Order my steps in Your Word, Dear Lord
Lead me, guide me every day
Send Your anointing, Father, I pray
Order my steps in Your Word.

Humbly I ask Thee, teach me Thy will
While You are working, help me be still
Satan is busy, God is real
Order my steps in Your Word.

I want to walk worthy
My calling to fulfill
Please order my steps Lord
And I'll do Your blessed will
The world is ever changing
But You are still the same
If You order my steps
I'll praise Your name.

Order my steps in Your word
Order my tongue in Your word
Guide my feet in Your word
Wash my heart in Your word
Show me how to walk in Your word
Show me how to talk in Your word
When I need a brand new song to sing
Show me how to let Your praises ring
In Your word.

Please order my steps in Your word.

Opening Voluntary: “Prelude and Canon on ‘O Gott du frommer Gott’” Ethel Smyth (1858-1944)

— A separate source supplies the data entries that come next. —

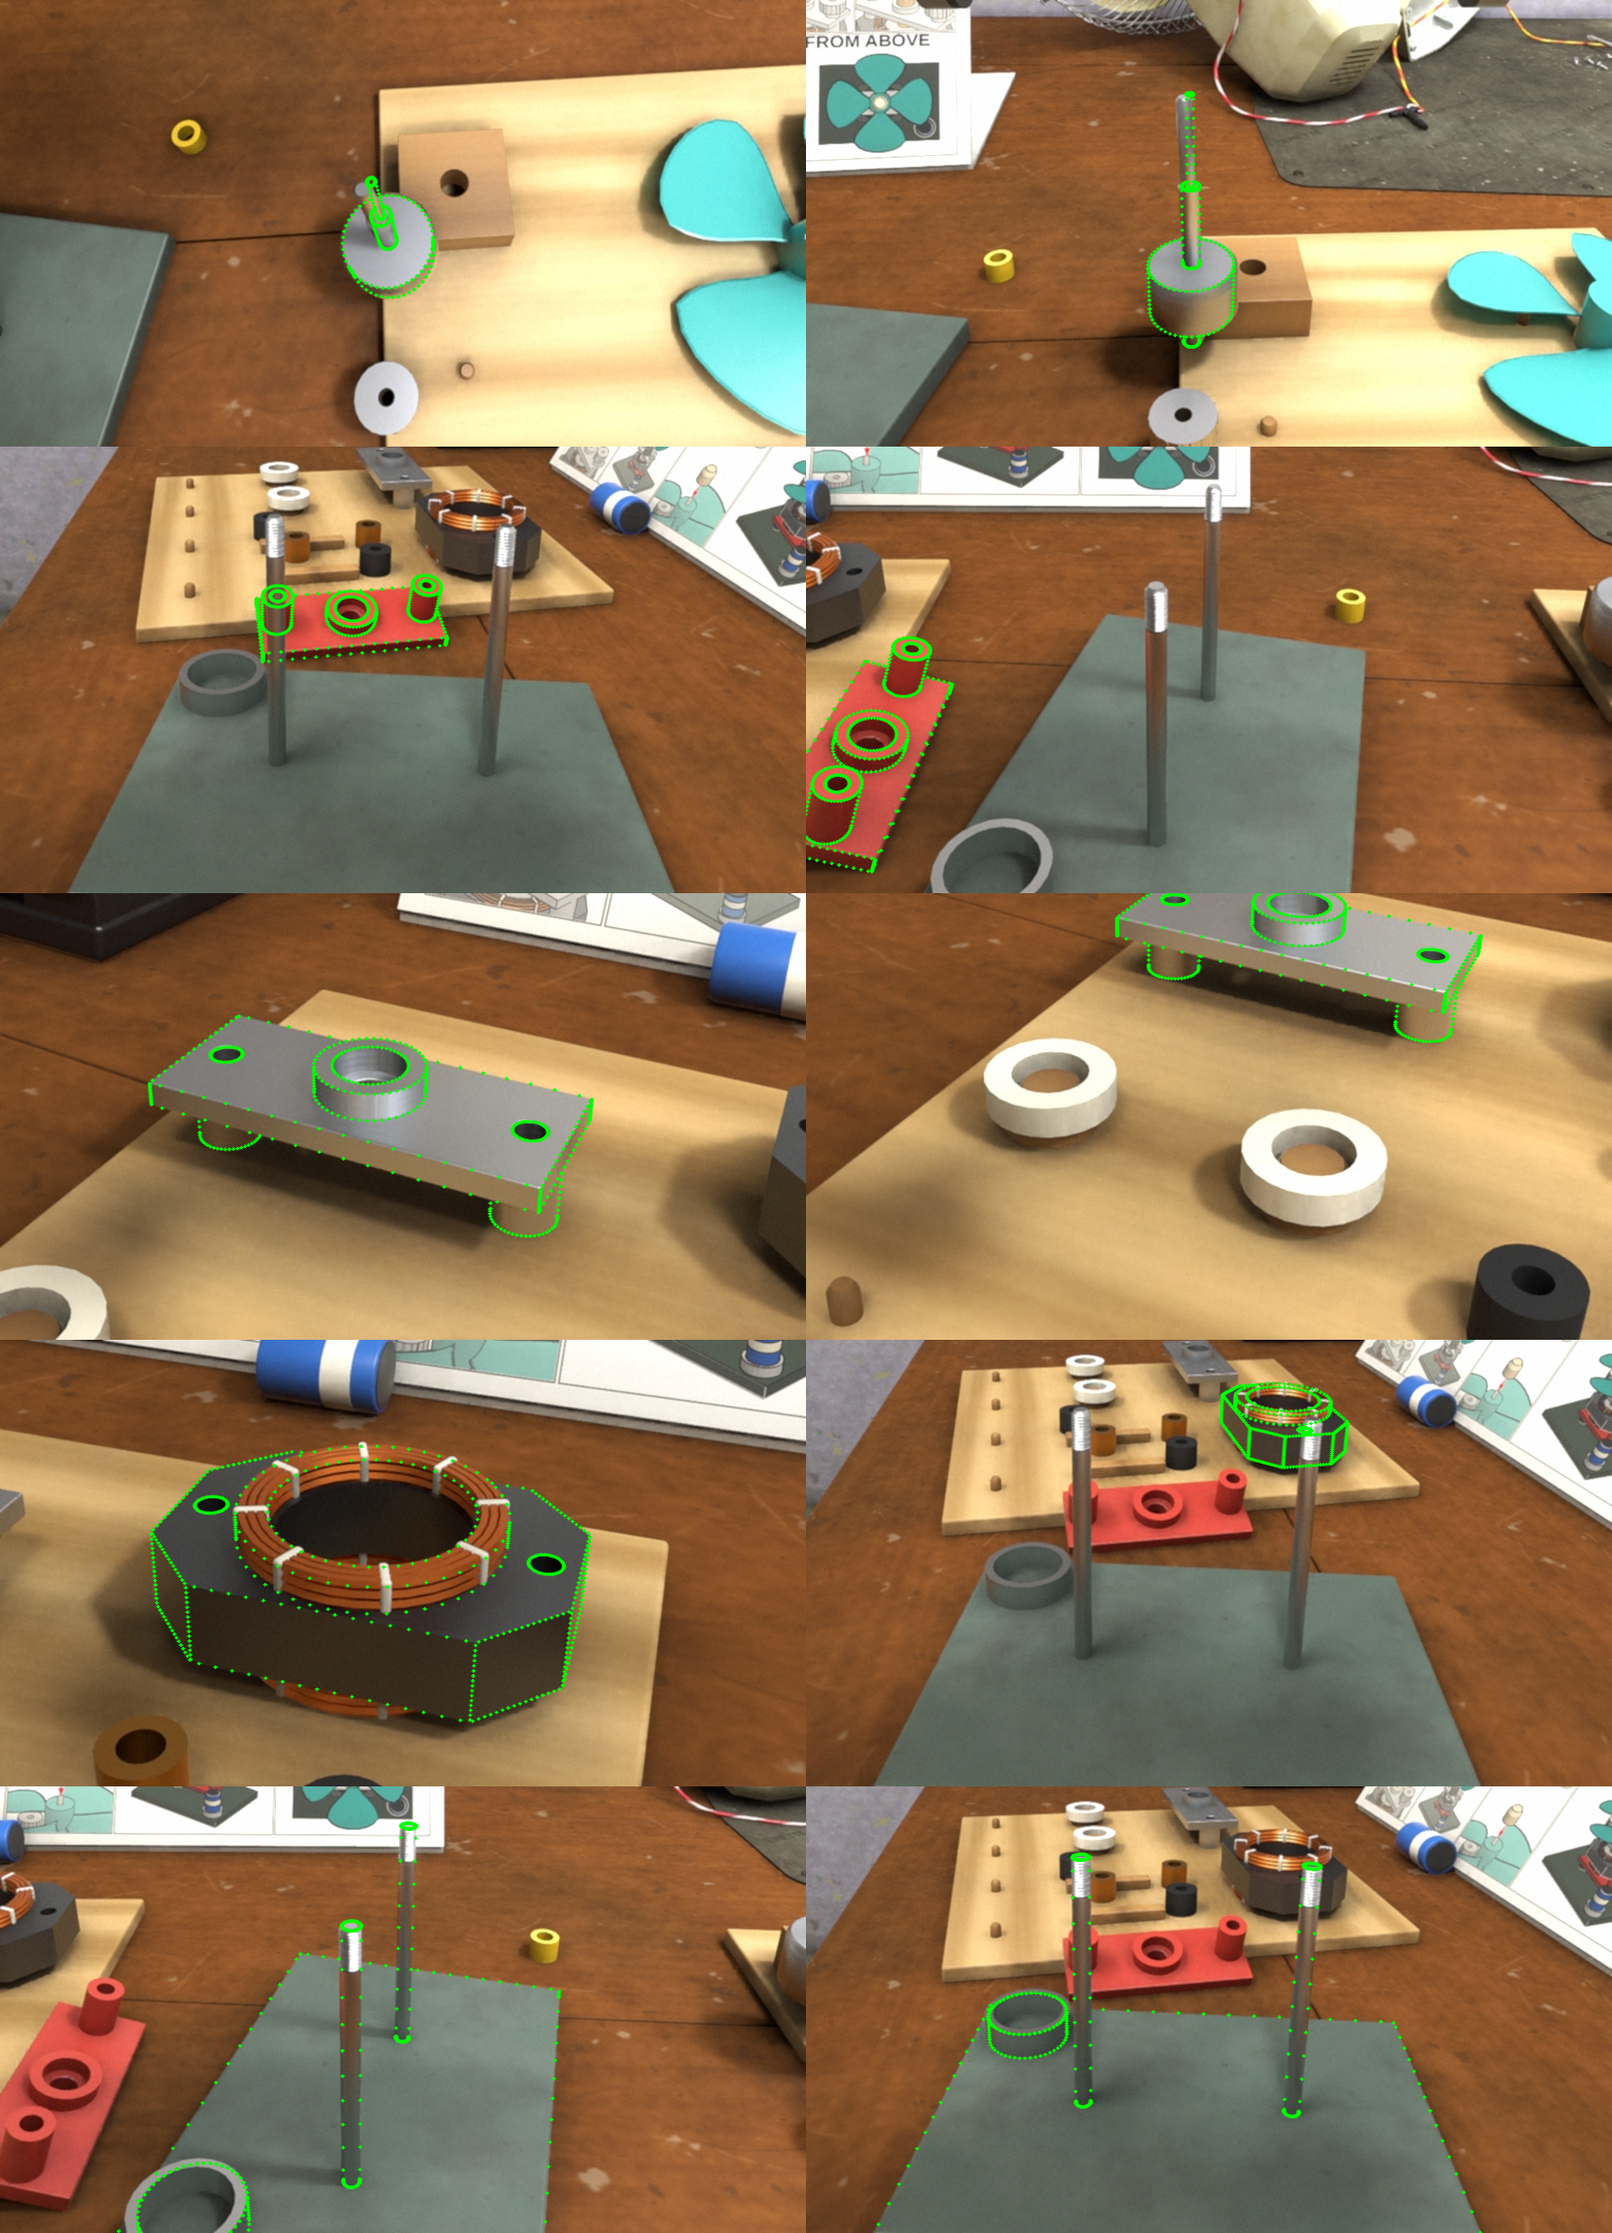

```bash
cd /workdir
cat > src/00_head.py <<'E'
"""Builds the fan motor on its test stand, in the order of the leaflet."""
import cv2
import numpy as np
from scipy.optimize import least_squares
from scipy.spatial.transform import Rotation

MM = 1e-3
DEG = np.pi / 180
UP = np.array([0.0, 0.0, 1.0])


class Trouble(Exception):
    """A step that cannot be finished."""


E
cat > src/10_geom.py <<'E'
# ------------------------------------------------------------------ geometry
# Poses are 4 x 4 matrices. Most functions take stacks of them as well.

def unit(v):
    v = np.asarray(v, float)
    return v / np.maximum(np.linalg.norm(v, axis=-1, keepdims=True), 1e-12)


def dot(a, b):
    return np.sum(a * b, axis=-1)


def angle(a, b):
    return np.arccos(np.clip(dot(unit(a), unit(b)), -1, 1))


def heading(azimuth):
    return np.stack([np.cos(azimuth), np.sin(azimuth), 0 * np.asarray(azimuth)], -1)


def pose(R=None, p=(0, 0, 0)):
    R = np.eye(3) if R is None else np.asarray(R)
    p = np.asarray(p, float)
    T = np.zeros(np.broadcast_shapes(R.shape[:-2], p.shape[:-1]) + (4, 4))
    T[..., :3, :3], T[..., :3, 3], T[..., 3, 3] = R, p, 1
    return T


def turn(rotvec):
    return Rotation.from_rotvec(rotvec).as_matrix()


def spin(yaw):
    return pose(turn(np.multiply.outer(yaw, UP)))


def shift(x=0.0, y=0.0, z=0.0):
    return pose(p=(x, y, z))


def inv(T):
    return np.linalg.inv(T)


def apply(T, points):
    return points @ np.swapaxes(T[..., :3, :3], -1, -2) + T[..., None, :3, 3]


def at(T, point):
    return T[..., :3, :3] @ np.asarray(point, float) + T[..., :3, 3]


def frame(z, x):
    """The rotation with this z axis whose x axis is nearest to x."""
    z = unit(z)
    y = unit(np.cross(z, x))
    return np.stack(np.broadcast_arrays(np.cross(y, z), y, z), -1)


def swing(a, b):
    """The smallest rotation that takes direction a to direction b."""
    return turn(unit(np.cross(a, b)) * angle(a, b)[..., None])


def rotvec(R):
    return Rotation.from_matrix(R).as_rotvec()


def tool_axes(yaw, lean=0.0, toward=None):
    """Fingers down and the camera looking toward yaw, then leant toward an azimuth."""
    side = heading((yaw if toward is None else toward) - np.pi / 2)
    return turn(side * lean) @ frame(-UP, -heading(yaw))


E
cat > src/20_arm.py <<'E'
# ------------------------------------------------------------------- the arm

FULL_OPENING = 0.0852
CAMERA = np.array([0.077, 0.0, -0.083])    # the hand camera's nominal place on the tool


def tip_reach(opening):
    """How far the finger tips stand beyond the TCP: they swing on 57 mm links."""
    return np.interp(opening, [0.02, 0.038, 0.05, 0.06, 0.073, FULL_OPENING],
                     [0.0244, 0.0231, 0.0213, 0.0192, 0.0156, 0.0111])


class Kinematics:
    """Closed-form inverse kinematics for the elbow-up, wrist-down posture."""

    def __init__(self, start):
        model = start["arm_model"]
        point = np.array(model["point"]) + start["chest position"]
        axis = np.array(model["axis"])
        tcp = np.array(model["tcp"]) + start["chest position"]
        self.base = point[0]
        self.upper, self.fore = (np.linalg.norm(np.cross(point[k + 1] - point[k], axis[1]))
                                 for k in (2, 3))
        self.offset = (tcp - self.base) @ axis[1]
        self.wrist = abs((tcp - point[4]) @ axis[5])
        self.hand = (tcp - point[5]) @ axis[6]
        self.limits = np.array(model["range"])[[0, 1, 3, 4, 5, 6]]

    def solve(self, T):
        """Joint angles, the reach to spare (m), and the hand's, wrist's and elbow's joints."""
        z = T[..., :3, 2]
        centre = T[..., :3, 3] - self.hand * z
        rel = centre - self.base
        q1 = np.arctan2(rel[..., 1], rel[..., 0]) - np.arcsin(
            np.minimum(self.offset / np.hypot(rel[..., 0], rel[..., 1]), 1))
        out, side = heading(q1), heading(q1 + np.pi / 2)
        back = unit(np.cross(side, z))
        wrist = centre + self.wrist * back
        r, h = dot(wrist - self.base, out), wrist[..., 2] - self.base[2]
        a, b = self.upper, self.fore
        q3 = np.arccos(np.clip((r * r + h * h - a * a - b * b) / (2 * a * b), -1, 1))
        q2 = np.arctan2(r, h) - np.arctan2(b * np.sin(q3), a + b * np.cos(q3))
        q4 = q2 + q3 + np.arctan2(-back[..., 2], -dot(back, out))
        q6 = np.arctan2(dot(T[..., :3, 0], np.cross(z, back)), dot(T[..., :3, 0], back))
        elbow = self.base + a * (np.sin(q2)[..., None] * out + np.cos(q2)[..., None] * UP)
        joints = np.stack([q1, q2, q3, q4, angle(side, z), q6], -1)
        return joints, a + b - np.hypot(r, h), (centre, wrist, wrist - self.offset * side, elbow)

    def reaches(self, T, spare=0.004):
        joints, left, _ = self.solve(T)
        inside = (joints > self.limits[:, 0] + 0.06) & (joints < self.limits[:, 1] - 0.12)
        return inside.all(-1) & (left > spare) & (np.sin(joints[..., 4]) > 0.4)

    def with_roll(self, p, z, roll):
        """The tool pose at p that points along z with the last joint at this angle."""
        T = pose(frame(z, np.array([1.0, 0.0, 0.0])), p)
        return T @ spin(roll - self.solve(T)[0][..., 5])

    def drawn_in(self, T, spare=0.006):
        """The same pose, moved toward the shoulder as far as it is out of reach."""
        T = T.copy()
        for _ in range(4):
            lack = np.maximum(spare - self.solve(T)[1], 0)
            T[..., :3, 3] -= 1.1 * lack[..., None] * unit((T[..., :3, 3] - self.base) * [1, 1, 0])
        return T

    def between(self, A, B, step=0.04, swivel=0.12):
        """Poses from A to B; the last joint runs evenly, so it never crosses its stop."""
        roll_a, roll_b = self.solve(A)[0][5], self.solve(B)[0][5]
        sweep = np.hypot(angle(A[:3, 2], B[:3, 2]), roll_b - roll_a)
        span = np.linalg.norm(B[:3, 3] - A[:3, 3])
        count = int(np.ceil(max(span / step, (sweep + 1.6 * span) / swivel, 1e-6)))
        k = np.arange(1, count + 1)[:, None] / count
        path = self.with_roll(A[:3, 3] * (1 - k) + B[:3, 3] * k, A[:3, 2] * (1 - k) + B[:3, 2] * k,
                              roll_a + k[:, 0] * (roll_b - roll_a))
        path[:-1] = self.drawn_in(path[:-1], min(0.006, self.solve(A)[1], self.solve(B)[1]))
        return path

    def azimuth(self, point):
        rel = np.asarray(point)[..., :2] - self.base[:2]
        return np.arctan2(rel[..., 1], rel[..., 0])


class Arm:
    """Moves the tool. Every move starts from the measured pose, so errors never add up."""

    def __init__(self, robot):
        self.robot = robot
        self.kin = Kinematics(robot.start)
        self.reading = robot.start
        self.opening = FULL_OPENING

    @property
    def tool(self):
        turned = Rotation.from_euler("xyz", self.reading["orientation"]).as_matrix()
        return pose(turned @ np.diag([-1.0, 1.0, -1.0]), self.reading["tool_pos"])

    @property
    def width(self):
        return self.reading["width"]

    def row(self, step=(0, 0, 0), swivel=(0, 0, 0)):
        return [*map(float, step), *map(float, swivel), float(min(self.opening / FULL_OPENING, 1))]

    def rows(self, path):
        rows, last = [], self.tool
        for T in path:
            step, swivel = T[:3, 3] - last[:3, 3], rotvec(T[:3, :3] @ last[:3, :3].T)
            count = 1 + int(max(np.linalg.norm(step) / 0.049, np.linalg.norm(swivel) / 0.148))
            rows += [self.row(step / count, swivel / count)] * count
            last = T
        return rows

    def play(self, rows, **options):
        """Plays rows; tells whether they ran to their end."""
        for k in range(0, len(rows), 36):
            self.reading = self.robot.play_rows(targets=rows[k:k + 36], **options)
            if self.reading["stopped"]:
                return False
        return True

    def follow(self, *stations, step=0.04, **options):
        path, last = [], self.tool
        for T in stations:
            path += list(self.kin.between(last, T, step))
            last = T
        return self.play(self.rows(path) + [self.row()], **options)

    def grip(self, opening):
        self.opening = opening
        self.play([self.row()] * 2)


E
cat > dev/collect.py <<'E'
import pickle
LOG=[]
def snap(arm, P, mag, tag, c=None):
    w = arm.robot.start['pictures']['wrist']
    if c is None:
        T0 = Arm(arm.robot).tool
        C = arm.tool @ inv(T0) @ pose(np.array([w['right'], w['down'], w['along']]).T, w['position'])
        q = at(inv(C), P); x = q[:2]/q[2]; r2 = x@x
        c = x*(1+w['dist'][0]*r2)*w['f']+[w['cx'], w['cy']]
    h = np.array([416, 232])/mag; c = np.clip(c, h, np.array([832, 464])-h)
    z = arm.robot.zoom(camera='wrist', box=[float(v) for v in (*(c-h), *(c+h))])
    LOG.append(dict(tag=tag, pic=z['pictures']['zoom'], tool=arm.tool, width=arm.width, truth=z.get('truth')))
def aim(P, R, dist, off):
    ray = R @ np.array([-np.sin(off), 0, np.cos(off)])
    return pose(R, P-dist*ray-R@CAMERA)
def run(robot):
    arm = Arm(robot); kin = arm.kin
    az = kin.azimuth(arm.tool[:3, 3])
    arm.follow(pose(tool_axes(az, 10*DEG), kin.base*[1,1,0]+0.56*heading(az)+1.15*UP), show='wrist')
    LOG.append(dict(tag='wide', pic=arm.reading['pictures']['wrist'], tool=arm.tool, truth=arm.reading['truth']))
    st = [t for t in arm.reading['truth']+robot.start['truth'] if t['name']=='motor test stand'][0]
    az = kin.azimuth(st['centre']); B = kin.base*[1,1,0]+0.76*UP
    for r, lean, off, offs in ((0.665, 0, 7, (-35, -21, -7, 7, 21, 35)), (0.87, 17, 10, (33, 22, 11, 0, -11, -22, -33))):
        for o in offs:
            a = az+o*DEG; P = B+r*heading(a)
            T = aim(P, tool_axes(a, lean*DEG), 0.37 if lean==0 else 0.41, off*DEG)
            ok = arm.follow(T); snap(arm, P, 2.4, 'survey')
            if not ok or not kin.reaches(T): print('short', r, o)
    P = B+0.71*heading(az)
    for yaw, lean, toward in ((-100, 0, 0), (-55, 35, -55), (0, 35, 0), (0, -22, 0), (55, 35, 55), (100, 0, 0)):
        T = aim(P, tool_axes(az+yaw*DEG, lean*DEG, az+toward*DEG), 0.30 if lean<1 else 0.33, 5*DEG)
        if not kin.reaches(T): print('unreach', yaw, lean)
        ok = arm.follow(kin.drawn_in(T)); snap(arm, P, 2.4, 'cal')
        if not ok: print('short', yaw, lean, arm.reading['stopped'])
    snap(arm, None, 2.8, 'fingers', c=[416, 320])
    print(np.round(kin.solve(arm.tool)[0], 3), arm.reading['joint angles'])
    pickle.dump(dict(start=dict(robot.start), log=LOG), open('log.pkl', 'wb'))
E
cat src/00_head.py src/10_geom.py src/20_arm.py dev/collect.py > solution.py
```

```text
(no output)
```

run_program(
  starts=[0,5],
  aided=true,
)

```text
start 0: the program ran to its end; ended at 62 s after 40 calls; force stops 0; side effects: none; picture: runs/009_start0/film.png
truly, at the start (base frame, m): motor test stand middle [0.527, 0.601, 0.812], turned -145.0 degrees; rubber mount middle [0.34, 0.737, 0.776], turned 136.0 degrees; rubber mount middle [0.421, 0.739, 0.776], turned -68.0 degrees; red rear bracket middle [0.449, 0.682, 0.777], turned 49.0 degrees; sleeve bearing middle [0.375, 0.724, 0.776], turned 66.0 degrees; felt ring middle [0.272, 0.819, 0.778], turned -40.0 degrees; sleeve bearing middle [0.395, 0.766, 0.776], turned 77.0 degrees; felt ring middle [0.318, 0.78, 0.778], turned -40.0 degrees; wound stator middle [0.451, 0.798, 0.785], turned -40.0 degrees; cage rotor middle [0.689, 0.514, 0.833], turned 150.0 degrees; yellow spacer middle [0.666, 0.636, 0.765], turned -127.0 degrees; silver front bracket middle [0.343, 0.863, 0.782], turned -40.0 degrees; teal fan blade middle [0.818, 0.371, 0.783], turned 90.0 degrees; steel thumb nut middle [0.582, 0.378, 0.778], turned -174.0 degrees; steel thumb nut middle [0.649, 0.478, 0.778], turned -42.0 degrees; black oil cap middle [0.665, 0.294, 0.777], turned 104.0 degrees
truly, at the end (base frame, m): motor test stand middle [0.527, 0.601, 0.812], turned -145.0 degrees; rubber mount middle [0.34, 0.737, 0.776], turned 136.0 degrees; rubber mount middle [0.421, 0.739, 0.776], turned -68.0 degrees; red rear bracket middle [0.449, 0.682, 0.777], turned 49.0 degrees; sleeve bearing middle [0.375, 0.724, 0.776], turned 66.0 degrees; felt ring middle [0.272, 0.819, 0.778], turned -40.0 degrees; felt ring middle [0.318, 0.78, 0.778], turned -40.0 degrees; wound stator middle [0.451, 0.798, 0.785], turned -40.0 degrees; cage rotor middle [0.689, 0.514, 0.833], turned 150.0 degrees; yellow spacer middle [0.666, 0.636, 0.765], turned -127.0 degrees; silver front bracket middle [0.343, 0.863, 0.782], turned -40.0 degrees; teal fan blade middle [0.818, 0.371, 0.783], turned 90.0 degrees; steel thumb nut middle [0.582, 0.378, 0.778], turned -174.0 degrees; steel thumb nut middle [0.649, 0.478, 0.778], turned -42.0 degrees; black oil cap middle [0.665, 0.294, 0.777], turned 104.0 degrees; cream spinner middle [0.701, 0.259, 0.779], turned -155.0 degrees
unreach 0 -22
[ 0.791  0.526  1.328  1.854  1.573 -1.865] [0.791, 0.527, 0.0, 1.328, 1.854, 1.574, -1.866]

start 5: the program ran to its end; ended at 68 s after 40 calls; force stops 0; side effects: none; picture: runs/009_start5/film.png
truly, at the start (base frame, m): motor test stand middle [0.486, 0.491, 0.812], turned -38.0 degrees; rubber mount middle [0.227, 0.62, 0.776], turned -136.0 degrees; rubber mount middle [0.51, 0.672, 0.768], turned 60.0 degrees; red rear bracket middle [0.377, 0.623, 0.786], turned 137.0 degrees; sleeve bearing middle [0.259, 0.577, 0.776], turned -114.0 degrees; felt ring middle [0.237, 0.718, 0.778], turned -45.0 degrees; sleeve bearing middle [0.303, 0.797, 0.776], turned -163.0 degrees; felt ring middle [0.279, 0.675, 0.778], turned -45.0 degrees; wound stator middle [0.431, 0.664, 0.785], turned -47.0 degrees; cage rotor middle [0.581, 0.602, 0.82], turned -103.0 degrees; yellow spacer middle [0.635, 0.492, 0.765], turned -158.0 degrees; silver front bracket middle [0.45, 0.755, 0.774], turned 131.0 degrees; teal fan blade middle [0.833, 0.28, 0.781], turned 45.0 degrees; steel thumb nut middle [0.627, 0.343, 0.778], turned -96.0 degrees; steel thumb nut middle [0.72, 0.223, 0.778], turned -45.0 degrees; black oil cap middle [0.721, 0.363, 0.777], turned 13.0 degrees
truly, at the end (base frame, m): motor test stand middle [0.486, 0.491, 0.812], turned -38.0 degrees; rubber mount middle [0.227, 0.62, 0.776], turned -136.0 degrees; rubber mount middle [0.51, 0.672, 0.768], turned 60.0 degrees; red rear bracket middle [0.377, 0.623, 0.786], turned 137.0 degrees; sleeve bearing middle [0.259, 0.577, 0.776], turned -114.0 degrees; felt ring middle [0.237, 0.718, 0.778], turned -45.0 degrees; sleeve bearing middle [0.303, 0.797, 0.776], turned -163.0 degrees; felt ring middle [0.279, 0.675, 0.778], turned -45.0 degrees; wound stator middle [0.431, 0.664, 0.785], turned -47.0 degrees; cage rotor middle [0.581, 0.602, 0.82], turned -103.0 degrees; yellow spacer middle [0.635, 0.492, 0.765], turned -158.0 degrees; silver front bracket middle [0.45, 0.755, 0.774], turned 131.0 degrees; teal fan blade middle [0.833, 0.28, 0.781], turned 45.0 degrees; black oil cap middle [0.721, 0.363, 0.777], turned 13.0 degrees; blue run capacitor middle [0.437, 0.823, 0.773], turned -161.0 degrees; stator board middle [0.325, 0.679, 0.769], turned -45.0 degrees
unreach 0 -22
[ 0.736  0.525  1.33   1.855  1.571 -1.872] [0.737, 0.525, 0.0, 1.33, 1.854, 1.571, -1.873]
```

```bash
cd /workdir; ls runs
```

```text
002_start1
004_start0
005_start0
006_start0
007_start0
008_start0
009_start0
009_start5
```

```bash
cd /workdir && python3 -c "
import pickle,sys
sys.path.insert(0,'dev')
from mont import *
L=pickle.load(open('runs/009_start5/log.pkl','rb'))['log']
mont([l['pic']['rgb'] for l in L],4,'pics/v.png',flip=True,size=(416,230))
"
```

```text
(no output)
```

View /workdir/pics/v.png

British composer Dame Ethel Mary Smyth was a composer, conductor, author, and Suffragette. Raised during the Victorian age, Smyth fought against societal restrictions that said a woman should not have a profession. She insisted on an education, she insisted on performances of her works, and she insisted on having her works published. Today Smyth should be heralded as a champion of women’s rights and a pioneer for women in the classical music world, but she is still relatively unknown.

Between 1880 and 1930, she published two sets of lieder, several songs for voice and piano or chamber ensemble, numerous chamber pieces, two symphonic works, six operas, a mass, and a choral symphony. Today we also know of her unpublished works for solo piano, organ, and various chamber ensembles. In addition to composing, Smyth was also a devoted letter-writer, and she turned to writing memoirs and essays later in her life, publishing ten volumes of prose between 1919 and 1940.

During her lengthy career in which she frequently traveled between England, Germany, and Italy, Smyth came to know Brahms, Clara Schumann, Tchaikovsky, Grieg, Bruno Walter, and more. She informally performed for Queen Victoria, and she was friends with the ex-Empress Eugenie of France and the Princesse de Polignac, Winnaretta Singer. In the last decades of her life she formed strong friendships with Edith Somerville and Virginia Woolf.

Although Smyth became known for her proclivity for relationships, she maintained an independent life. Recognizing that the 19th-century idea of marriage was not compatible with a career or her personal inclinations, she wrote in a letter to her mother that “even if I were to fall desperately in love with BRAHMS and he were to propose to me, I should say no!” At the time she claimed that it would end any chances of a career, and later she argued that she was too independent. Both reasons are probably true, but Smyth could never be with only one person. She was unabashedly attracted to women while also maintaining a long-term, long-distance relationship with Henry Bennet Brewster (1850-1908) that lasted from 1884 until his death.

Closing Voluntary: “Cwm Rhondda”, J. Bert Carlson (1937-2017)

CWM RHONDDA, taken from the Welsh name for the Rhondda Valley, is a popular hymn tune written by John Hughes. It is usually sung in English as a setting for William Williams' text Guide Me, O Thou Great Redeemer or, in some traditions, Guide Me, O Thou Great Jehovah. The tune and hymn are often called Bread of Heaven because of a line in the English translation.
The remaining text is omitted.